"This is my town. That's why I fight so hard to keep it right, " Rita Gross Nelson, Yonkers first black female police officer who died Wednesday, told The Journal News in 1991.
Rita Gross Nelson, who was hired as a city parking enforcement officer in the 1960s and became Yonkers' first black female police officer, died Wednesday at age 77.
"Rita was no stranger to being first," Mayor Mike Spano said in a statement. "As the first black female police officer in the Yonkers police department and the first female officer promoted to the rank of detective, Rita not only paved the way for so many other minority and female officers, she set the bar."
Nelson was hired in 1964 for a yearly salary of $4,536 after graduating from Roosevelt High School and serving in the Air National Guard. She was one of the first four women — and the only black woman — named "policewoman" in 1965.
She spent many years working in the juvenile aid and community affairs units where she was known as "Miss Rita." She also had a stint as a detective and on patrol duty in the North Command.

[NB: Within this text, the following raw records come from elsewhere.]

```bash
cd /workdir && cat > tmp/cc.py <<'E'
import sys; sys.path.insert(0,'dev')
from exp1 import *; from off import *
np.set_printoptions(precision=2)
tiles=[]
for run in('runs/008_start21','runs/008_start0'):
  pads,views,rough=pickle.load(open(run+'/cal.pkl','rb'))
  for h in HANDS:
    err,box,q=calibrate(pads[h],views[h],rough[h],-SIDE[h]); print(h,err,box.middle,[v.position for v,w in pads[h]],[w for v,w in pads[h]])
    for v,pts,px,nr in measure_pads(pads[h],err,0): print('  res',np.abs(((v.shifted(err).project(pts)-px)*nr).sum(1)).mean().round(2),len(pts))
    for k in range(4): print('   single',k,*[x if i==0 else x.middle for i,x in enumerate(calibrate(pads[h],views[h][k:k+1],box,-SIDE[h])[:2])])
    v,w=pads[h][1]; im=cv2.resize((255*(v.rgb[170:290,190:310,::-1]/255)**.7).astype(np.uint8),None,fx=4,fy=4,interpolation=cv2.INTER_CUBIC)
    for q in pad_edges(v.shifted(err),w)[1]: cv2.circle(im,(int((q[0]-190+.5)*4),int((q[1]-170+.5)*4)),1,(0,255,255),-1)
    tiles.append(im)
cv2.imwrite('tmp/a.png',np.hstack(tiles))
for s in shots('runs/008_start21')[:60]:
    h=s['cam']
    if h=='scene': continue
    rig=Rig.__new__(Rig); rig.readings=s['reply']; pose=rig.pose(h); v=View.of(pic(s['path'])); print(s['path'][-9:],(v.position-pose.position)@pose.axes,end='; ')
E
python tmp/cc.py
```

Nelson retired from the police department in 1986 and held several positions after that, including chief of security for the Hudson River Museum and executive director of the Yonkers YMCA, and was in the safety department at Columbia University.
She also did volunteer work in the Yonkers schools to try to help kids stay out of trouble.
"This is my town. That's why I fight so hard to keep it right, " she told The Journal News in 1991.
She was hired at the Yonkers Board of Education as the first female court liaison, working closely with the judicial and school system, serving at-risk and incarcerated youth.
Nelson, a third-generation Yonkers resident, said then her deep roots in the city helped her connect with young people.
"Mostly these are my babies," she told The Journal News. "Every class I speak (to), I see somebody I know – the grandmother or the mother. It's amazing."
She is survived by three daughters, Maria George, Celleste Gilbert and Carol Gross.